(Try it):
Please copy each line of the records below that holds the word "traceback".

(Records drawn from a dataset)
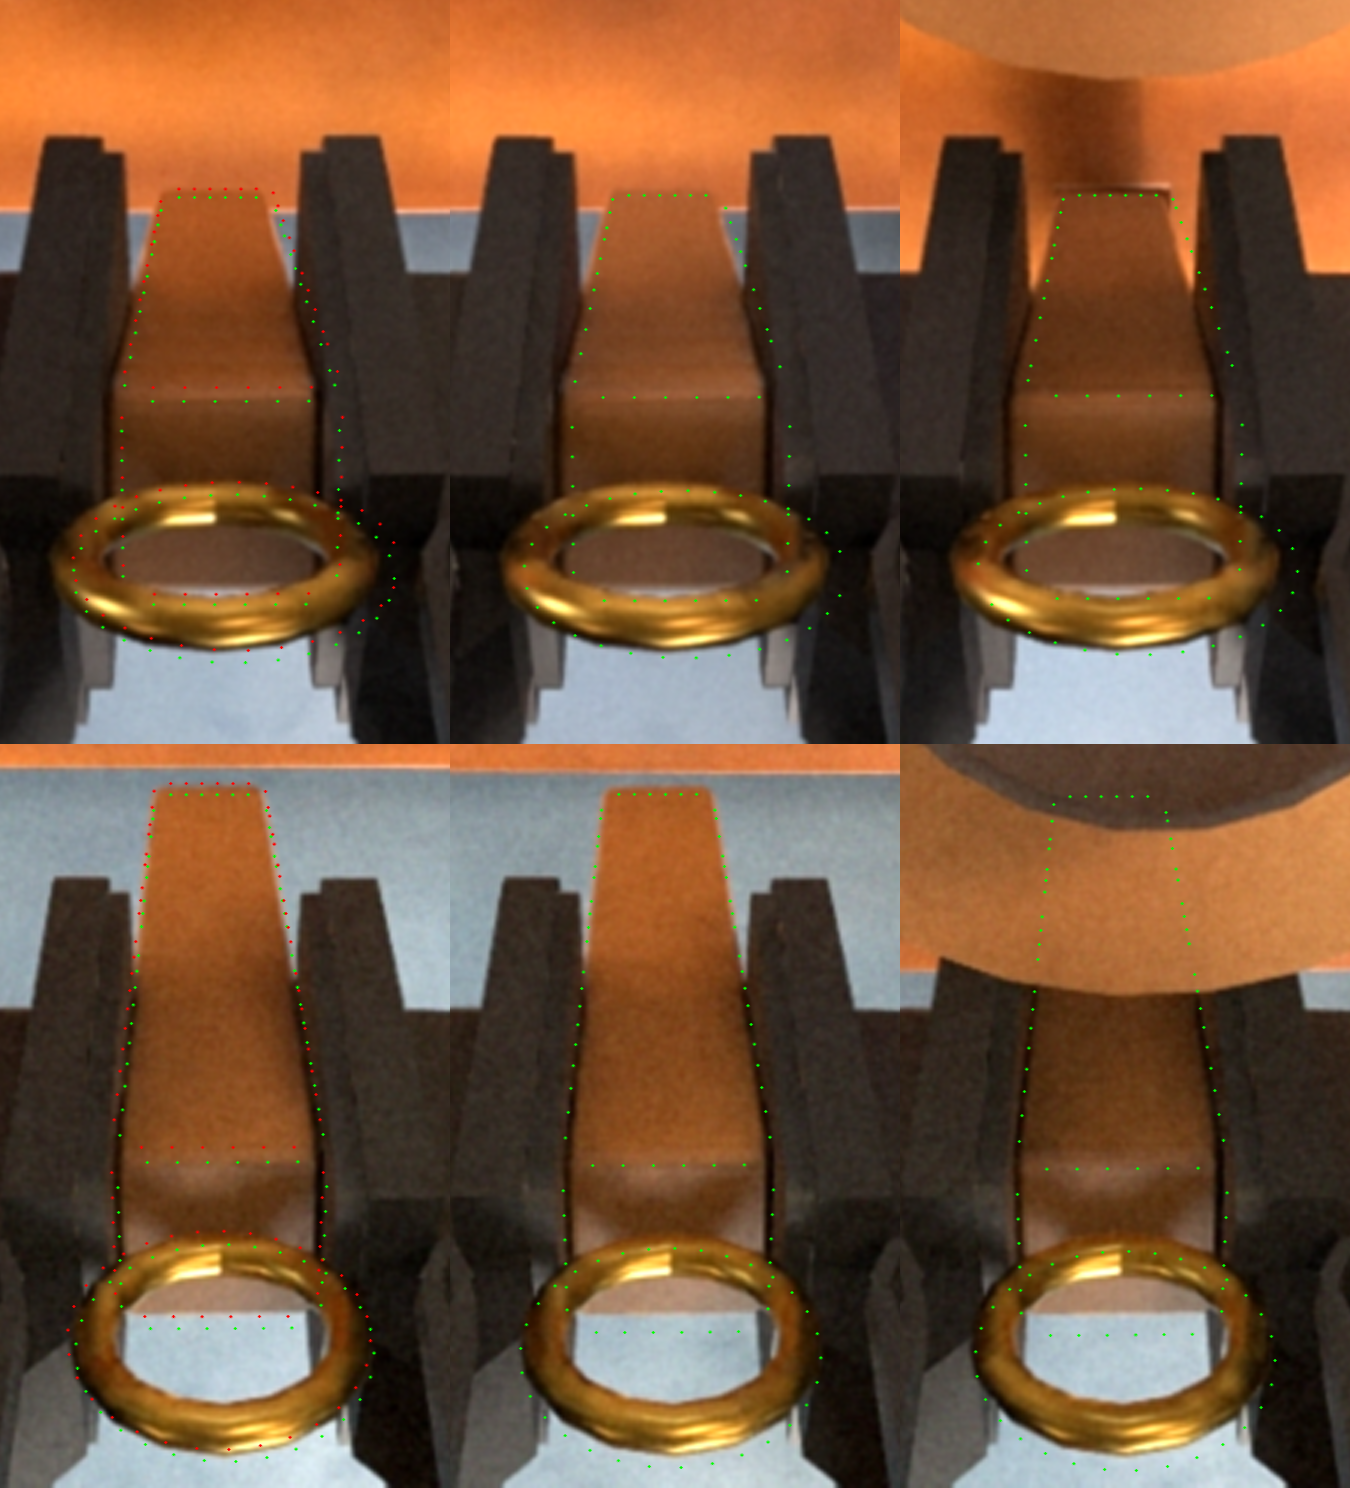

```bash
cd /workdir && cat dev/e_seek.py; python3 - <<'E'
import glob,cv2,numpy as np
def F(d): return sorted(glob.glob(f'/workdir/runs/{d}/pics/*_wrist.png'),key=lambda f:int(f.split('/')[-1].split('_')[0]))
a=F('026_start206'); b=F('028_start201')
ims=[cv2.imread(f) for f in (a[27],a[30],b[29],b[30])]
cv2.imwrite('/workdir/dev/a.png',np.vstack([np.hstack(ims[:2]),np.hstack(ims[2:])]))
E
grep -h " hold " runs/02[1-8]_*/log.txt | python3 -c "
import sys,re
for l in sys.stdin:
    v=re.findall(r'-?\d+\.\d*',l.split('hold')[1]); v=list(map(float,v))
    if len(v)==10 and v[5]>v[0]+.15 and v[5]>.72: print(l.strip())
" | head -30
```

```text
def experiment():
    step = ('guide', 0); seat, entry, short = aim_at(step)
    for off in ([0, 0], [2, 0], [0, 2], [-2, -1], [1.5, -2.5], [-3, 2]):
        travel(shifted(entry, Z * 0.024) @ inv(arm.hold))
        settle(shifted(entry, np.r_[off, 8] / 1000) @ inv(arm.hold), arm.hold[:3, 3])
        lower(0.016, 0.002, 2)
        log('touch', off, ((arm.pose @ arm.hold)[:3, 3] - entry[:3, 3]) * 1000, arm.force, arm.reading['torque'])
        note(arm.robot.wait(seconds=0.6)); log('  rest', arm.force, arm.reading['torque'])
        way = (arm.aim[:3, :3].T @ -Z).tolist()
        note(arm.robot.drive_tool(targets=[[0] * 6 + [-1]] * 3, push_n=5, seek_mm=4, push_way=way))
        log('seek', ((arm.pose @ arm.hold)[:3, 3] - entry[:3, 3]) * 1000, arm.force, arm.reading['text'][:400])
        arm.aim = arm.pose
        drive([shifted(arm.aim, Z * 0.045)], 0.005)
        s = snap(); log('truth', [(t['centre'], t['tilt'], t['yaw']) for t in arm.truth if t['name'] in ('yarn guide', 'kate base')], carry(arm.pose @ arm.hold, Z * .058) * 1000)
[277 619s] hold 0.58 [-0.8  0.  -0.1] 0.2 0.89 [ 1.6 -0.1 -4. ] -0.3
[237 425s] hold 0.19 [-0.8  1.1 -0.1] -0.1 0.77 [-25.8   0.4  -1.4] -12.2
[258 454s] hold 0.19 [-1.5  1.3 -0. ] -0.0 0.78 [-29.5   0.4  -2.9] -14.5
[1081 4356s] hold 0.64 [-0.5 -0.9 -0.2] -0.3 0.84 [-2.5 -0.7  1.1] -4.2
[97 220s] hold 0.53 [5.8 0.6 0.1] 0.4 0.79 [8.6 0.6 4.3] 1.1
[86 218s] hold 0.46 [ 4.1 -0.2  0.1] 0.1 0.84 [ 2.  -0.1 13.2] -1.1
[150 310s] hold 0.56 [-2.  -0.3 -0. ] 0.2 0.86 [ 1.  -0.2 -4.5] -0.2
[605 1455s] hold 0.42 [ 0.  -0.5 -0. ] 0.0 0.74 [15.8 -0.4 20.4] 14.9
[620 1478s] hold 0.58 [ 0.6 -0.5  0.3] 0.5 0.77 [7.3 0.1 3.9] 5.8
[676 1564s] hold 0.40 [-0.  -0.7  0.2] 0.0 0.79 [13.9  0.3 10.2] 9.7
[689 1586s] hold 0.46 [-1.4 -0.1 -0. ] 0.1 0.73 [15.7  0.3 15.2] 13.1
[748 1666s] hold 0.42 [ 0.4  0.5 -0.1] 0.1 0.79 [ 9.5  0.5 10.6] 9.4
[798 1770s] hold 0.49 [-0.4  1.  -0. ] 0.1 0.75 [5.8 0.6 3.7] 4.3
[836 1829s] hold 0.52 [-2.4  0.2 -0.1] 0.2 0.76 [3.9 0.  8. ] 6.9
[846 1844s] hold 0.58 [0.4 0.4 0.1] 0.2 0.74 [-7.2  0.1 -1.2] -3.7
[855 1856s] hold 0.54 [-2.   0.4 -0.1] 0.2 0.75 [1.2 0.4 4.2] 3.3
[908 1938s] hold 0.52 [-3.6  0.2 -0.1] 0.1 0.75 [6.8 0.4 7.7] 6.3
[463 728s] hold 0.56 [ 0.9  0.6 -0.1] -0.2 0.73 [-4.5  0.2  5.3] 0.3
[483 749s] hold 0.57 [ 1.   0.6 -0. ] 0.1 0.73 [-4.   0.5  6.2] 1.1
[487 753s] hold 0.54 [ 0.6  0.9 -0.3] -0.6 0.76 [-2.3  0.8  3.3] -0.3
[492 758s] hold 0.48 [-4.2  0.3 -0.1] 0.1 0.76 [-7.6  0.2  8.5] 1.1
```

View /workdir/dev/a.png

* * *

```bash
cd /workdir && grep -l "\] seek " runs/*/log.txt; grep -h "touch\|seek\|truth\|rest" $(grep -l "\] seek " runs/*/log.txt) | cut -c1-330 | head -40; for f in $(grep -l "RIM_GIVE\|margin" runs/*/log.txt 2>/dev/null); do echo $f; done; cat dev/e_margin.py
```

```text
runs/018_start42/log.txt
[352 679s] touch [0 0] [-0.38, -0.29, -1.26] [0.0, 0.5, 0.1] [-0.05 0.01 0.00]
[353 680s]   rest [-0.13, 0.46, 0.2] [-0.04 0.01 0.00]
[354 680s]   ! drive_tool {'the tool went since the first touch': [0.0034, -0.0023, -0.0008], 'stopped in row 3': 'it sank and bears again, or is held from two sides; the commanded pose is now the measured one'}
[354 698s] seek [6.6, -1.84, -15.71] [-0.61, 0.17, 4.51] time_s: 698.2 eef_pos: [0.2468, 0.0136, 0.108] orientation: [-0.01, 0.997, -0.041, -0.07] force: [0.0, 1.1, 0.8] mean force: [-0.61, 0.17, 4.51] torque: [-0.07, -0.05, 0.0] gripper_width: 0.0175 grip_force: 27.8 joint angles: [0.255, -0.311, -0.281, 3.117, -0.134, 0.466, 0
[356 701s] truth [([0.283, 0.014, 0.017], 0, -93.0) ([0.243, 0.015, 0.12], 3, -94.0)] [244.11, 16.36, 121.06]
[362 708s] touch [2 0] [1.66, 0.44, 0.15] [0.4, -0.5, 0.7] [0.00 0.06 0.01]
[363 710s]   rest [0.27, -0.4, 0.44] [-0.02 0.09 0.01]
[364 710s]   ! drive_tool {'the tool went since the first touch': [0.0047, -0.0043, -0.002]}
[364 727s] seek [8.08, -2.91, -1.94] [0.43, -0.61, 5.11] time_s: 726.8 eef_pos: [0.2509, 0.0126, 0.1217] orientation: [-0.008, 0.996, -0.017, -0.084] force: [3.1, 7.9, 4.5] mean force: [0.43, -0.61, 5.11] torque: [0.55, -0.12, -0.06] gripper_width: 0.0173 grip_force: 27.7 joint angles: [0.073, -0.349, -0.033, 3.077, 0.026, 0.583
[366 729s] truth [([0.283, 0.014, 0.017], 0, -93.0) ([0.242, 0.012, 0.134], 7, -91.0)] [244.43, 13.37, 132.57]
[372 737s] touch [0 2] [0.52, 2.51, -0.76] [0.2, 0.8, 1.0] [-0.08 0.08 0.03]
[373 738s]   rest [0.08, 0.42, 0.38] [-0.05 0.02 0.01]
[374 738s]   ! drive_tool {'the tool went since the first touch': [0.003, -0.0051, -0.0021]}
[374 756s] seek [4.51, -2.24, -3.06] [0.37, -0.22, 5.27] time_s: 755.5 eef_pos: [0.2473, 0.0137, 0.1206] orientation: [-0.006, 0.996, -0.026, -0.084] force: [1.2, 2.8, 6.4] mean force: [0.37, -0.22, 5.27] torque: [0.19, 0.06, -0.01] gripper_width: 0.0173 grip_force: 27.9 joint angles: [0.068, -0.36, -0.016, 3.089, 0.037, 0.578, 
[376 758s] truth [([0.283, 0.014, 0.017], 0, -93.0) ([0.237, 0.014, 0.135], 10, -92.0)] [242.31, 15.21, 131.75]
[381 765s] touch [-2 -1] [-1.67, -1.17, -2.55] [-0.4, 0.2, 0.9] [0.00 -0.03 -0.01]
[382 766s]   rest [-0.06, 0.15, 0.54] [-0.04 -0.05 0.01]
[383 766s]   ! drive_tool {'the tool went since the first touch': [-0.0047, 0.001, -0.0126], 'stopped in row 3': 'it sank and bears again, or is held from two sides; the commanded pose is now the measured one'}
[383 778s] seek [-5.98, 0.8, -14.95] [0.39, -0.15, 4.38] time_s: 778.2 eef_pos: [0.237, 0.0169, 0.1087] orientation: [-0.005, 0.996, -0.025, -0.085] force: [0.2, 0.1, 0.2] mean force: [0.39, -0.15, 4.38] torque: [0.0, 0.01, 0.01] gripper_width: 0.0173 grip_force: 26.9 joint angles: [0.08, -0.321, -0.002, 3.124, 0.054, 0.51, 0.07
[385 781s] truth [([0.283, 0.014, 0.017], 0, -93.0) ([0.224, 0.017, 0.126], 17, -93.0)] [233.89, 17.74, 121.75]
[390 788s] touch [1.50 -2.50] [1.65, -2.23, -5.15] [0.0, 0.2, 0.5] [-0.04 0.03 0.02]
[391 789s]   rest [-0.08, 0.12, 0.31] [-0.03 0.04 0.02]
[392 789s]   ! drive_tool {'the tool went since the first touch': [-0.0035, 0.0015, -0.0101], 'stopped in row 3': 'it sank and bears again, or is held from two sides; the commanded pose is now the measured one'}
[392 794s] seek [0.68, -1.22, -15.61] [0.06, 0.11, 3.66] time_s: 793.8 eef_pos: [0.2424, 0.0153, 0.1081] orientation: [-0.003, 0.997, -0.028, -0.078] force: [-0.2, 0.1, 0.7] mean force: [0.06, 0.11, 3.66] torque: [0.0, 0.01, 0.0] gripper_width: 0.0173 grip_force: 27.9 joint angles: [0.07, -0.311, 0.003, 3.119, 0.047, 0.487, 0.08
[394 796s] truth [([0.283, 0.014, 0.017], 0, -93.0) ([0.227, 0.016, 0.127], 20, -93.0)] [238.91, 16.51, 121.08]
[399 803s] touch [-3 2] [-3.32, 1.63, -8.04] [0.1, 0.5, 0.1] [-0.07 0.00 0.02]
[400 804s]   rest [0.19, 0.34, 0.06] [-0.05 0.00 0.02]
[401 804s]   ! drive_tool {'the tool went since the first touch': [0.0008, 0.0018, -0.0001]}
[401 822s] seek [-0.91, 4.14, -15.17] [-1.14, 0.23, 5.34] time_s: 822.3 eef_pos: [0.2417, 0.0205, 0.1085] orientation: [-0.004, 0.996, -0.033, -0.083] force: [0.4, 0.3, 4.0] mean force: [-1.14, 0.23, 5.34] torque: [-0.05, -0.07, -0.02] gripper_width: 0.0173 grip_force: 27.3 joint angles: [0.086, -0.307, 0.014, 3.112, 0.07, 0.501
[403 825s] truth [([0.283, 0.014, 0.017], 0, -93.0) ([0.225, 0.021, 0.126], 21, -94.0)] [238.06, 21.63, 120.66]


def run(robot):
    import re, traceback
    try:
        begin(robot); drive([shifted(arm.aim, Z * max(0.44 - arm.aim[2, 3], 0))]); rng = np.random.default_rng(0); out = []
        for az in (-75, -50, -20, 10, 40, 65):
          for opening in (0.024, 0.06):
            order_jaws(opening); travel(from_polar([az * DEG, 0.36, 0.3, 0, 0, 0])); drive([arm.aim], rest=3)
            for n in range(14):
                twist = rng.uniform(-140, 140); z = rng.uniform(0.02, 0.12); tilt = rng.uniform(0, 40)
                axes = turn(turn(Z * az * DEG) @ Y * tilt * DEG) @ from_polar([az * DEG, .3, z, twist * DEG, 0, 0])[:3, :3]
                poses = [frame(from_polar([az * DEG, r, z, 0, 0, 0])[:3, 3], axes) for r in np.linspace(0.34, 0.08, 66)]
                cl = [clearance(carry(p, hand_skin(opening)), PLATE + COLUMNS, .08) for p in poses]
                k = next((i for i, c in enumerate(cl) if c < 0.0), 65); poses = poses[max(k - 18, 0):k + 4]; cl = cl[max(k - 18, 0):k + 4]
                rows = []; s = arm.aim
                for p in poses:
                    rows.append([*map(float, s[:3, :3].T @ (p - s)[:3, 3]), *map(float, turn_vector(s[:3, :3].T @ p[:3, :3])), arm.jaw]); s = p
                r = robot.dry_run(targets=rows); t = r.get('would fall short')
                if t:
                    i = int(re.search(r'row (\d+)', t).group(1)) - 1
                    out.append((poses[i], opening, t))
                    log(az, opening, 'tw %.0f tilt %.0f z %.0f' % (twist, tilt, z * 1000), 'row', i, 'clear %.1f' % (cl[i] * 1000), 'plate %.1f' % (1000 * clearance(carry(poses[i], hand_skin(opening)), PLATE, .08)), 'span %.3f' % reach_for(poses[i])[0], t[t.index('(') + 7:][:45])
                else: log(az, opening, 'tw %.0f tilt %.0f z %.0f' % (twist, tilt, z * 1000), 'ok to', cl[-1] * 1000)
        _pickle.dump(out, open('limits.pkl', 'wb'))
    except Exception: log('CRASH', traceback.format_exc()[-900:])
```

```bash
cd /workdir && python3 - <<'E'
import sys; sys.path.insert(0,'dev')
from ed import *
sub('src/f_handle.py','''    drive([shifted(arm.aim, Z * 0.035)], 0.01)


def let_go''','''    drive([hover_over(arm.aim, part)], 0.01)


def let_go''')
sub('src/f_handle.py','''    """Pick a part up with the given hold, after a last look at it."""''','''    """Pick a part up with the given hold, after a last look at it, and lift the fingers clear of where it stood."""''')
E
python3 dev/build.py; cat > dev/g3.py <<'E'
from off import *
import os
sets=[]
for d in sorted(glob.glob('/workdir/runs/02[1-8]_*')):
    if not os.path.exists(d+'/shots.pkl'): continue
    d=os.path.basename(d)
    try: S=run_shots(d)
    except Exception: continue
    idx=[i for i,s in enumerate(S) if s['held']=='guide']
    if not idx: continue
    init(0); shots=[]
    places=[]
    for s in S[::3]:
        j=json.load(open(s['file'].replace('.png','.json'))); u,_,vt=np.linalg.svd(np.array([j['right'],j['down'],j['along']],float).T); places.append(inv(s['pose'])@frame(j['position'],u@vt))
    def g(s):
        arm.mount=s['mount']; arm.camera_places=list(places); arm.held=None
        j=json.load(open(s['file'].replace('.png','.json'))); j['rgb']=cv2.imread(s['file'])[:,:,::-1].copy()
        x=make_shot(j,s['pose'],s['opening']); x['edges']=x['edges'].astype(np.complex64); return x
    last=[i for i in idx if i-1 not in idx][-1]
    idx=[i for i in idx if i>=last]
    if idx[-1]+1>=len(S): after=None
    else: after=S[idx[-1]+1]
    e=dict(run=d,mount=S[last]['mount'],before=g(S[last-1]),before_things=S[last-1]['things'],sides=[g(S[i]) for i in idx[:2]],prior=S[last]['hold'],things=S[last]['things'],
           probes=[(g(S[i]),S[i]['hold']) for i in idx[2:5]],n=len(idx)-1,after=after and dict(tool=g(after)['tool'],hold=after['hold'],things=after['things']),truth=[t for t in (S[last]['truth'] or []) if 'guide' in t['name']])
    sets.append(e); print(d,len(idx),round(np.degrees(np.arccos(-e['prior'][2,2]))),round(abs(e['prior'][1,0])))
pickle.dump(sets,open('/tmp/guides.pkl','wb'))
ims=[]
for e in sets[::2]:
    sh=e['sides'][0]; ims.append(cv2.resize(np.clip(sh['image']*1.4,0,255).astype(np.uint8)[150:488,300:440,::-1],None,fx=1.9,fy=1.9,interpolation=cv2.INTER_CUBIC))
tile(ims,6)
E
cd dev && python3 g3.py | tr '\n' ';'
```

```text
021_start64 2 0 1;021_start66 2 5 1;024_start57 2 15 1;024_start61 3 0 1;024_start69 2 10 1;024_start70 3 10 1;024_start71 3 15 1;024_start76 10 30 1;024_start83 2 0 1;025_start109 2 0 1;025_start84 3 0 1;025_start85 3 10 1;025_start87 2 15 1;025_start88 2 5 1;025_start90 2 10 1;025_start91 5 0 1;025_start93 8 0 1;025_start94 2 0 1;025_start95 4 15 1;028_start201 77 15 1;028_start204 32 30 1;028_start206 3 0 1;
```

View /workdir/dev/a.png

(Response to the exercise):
    import re, traceback
    except Exception: log('CRASH', traceback.format_exc()[-900:])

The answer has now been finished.